DTN Midday Grain Comments     05/23 11:01

   Wheat, Corn Higher at Midday

   Grains lead at midday, with soybeans lagging ahead of MFP announcement.

By David Fiala
DTN Contributing Analyst

 General Comments

   The U.S. stock market indices are weaker with the Dow 360 points lower. The 
interest rate products are weaker. The dollar index is 6 lower. Energies are 
sharply weaker. Livestock trade is mostly lower. Precious metals are mixed with 
gold 11.20 higher. 


   Corn trade is 3 to 4 cents higher at midday with trade finding support from 
the wet forecast with trade still below $4.00 July. Wet weather is expected to 
remain in place for much of the western and central Corn Belt keeping the slow 
pace slow with warming temps will help emergence in spots, and the second week 
a little less wet. Ethanol margins are negative on a spot basis with ethanol 
futures unable to keep pace with corn and the energy complex sell off narrowing 
blender margins. Basis has seen selling pressure from farmer movement. Weekly 
export sales were in line with expectations at 442,100 metric tons of old crop, 
and 183,900 of new. On the July nearby chart support is the 200-day at $3.86 
3/4 with the 100-day at $3.81 below that, and the with the next level of 
resistance the upper Bollinger Band at $3.97, and then the recent high at $4.00.

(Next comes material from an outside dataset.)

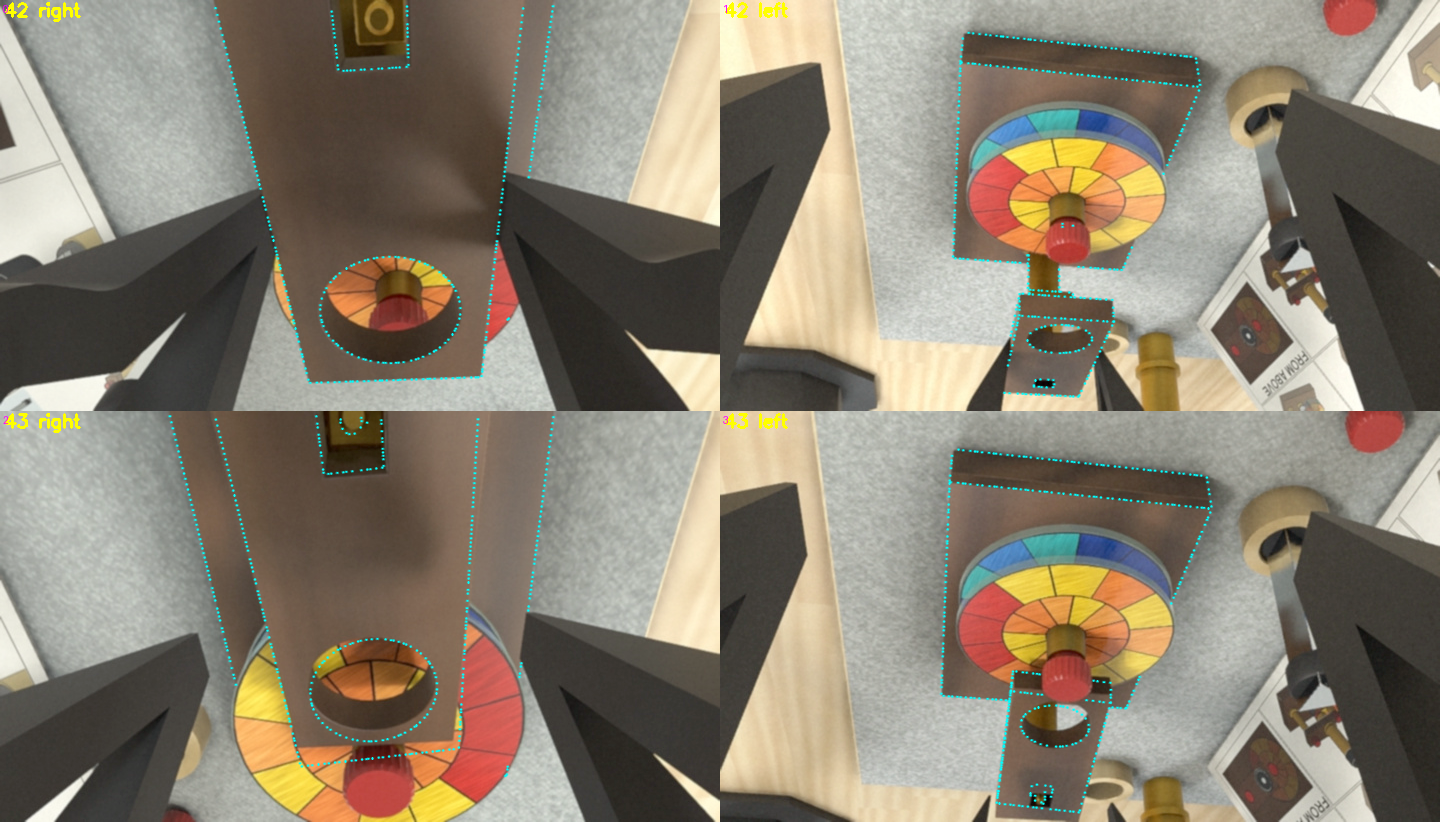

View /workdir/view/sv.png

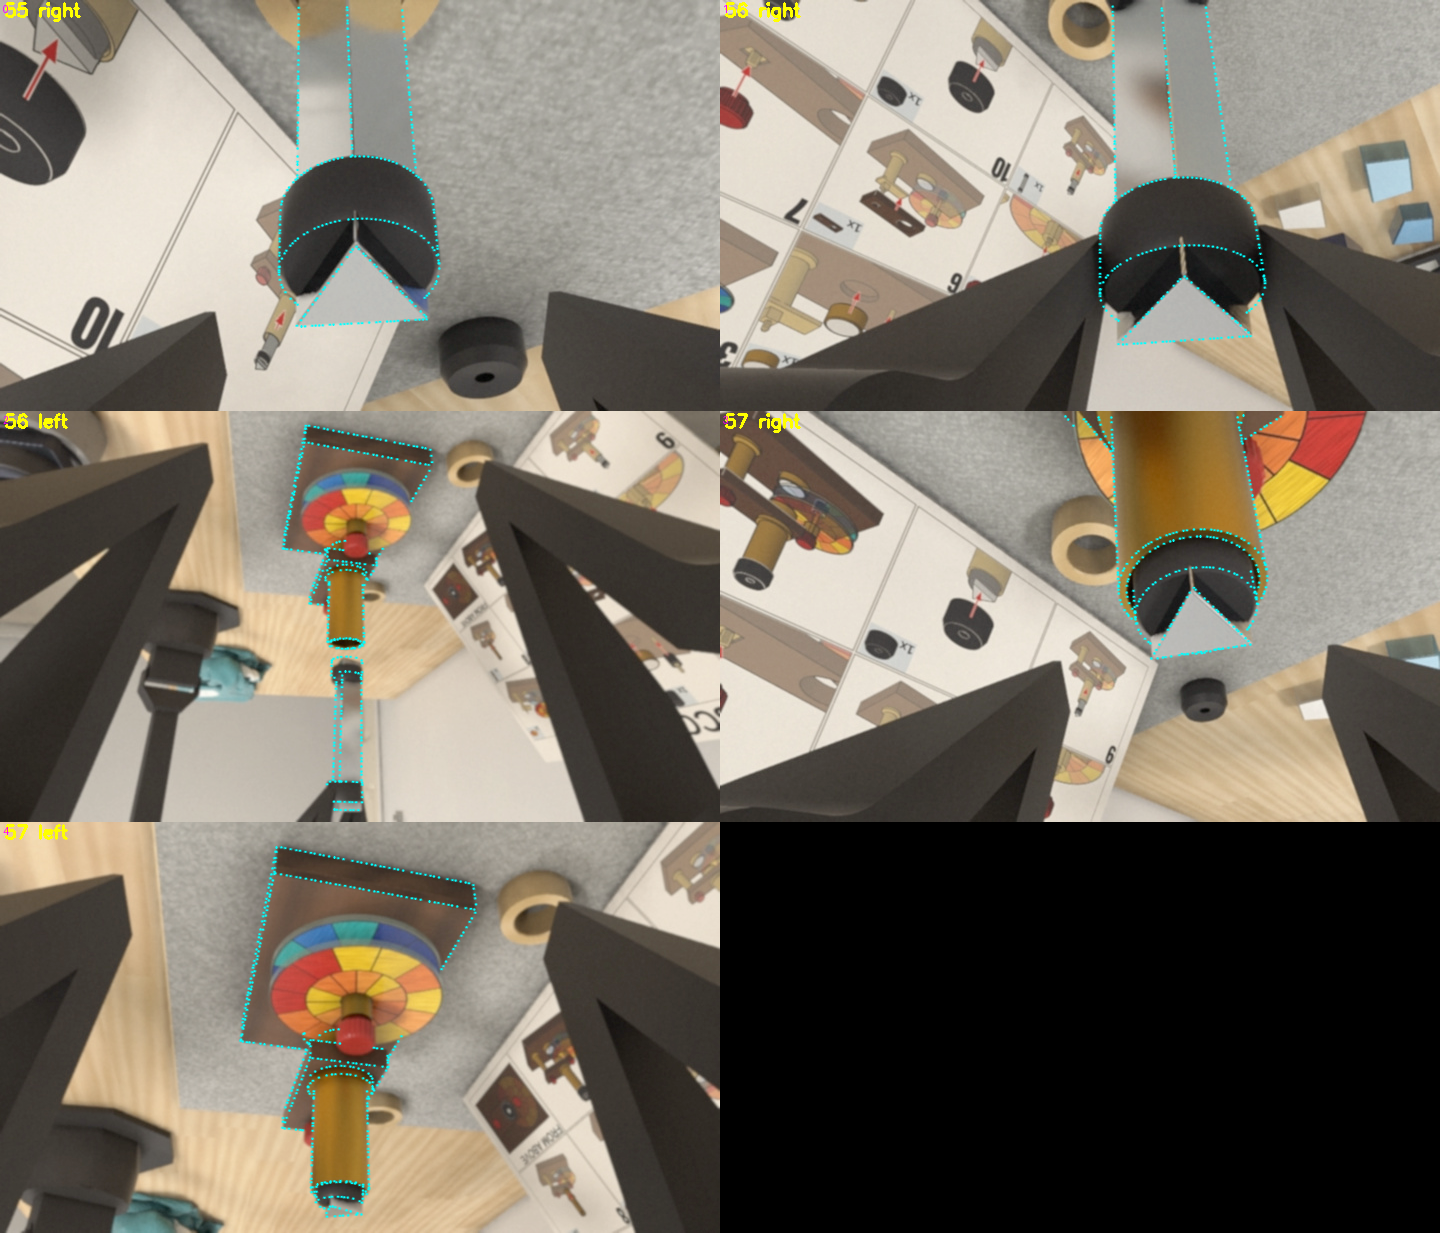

   Soybean trade is flat to 2 cents lower with active two sided trade again 
with everyone waiting for more clarity on the rumored $2.00 a bushel trade aid 
expected to come out this afternoon, and if it is tied to 2019 production. Meal 
is narrowly mixed and oil is 25 to 35 points lower. Crush margins remain 
solidly positive overall with meal still remaining below $300 with a test of 
resistance overnight. South American currencies remain cheap at the end of 
harvest, with the export wire quiet this week. Field work should generally 
remain slow in the near term but more progress is likely into next week with 
little incentive for farmers to push right now along with acres possibly 
shifting to corn or milo with the corn soybeans ratio the narrowest in 8 years 
if the government doesn't pay to keep them in beans. The weekly export sales 
were inline with expectations at 535,800 metric tons of old crop, 5,100 of new 
crop, 188,000 of old meal, 112,000 new, and 9,100 of oil. The July chart 
support is the $7.98 lower Bollinger Band with the $7.91 low below that, and 
the resistance the 10-day at $8.25, which we are just above, with the next 
round the 20-day at $8.33, which we are tested but failed to hold yet again.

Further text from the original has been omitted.